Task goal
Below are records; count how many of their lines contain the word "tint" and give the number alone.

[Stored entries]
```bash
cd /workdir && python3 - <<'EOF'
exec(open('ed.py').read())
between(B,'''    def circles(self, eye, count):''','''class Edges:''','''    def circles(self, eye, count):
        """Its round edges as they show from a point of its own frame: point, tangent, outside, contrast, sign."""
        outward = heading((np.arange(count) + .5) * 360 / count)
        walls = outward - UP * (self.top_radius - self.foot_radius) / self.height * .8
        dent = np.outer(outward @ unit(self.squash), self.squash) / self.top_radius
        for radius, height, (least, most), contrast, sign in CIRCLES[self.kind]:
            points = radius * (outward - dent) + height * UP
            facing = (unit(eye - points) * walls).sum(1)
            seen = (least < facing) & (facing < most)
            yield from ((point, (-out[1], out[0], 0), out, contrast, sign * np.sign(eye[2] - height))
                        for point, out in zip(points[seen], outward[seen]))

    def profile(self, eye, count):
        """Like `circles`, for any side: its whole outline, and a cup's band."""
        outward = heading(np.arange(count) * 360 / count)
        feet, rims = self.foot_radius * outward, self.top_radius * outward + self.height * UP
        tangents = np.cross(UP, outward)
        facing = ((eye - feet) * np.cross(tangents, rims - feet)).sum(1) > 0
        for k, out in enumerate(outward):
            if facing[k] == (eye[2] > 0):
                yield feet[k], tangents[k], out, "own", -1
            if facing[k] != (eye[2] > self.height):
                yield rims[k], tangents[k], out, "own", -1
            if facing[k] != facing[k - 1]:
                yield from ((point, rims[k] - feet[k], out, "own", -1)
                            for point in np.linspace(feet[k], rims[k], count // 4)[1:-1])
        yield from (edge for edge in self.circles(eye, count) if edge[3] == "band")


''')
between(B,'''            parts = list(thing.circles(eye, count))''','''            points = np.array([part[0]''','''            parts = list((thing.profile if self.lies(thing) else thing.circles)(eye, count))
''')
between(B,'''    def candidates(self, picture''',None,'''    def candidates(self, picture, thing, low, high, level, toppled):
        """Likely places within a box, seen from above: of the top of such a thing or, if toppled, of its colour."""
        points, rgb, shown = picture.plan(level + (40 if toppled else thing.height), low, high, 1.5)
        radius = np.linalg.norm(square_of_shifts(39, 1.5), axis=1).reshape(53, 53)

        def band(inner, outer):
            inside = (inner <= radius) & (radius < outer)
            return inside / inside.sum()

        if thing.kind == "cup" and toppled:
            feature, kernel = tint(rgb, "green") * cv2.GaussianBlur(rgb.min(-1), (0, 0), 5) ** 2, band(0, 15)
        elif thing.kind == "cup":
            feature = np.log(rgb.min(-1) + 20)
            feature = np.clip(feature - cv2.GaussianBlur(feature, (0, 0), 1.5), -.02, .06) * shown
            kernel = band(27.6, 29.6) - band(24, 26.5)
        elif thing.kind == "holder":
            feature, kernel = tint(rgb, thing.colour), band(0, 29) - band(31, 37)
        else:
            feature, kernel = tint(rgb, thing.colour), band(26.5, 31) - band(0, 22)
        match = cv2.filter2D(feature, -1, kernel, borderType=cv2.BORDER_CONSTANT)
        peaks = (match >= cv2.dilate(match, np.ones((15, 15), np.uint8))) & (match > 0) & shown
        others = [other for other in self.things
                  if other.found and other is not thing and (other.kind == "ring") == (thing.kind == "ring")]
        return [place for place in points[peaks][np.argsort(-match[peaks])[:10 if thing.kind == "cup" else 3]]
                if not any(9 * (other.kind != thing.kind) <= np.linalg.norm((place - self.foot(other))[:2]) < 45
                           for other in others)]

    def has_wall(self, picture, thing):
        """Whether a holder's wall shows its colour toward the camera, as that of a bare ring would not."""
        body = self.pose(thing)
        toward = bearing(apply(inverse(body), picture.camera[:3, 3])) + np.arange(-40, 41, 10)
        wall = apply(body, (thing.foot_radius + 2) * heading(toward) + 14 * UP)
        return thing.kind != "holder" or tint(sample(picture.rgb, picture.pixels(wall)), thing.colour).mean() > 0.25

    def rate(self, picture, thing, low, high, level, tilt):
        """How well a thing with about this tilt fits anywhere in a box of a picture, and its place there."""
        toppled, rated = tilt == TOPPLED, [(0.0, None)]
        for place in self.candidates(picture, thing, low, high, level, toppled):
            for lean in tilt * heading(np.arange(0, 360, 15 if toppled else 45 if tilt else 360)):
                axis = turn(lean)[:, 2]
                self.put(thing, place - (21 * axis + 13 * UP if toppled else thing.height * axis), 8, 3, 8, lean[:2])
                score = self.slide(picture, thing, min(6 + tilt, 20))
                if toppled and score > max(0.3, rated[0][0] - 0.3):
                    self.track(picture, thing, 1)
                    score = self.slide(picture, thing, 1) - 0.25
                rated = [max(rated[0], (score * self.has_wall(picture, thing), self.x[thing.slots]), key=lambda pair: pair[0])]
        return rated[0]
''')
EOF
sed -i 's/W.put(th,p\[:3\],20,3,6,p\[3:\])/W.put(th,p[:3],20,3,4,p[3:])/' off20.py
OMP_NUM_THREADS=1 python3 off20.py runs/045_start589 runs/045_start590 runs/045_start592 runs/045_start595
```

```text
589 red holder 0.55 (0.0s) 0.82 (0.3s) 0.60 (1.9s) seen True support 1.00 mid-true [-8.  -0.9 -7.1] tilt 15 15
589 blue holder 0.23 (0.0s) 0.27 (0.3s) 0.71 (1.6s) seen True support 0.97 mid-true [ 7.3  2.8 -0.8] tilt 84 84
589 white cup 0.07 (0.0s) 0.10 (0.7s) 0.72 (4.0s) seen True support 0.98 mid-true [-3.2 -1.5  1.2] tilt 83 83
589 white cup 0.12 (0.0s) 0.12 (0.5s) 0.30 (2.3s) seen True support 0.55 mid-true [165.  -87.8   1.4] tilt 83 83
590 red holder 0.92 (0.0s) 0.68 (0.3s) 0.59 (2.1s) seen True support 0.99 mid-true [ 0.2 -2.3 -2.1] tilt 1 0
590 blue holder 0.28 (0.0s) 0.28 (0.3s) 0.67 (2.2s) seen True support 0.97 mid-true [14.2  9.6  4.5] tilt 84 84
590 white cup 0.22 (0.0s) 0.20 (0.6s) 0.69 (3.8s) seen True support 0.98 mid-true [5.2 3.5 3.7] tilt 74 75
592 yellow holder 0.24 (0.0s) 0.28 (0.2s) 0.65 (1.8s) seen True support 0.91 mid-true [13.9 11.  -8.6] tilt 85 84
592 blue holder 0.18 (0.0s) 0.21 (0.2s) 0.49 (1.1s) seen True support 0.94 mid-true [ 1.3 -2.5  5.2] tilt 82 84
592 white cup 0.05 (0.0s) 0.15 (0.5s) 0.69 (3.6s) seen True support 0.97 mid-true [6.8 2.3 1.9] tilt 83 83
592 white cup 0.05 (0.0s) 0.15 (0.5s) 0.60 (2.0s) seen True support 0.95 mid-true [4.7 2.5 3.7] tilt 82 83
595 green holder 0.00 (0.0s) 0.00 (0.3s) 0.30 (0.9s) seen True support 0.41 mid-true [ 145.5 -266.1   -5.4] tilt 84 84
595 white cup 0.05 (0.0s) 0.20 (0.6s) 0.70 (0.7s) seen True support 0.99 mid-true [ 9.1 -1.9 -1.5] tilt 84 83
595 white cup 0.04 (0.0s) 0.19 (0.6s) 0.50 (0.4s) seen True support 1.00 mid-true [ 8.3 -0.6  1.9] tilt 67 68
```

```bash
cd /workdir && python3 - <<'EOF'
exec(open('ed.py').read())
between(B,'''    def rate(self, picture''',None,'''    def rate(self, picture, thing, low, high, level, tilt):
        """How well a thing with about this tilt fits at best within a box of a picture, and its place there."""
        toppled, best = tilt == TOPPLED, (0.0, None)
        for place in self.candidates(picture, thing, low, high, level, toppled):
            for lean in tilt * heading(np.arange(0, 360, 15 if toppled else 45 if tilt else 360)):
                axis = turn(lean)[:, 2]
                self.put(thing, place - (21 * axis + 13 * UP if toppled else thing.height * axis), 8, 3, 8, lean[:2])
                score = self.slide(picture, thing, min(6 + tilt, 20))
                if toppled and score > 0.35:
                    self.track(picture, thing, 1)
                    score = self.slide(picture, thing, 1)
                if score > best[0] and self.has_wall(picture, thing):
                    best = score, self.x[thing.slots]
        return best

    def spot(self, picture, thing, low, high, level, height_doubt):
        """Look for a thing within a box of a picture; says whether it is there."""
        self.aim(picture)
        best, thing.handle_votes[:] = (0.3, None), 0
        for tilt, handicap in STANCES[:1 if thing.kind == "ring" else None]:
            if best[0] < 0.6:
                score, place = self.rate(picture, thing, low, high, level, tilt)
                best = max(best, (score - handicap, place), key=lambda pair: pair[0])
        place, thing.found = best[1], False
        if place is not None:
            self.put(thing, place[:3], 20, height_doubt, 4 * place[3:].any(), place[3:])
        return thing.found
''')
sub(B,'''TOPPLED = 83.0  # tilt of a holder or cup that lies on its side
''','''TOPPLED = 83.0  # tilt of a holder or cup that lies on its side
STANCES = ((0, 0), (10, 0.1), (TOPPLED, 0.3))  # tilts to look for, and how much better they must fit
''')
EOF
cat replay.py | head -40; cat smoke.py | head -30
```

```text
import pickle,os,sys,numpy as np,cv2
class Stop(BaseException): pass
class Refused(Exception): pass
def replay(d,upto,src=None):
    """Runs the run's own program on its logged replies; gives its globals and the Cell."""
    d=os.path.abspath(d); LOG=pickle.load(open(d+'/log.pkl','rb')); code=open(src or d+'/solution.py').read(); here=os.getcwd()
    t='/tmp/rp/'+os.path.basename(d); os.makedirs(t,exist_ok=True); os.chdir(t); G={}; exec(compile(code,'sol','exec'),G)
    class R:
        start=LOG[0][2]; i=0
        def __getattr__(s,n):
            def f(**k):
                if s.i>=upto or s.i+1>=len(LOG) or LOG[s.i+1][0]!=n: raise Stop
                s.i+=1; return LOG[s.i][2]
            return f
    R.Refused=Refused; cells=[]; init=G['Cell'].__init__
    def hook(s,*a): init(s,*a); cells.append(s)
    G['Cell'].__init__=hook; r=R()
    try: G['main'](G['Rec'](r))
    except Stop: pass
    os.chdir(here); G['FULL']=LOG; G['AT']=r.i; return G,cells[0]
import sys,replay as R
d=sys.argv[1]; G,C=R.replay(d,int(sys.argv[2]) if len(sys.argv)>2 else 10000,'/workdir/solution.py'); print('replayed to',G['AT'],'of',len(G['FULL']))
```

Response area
4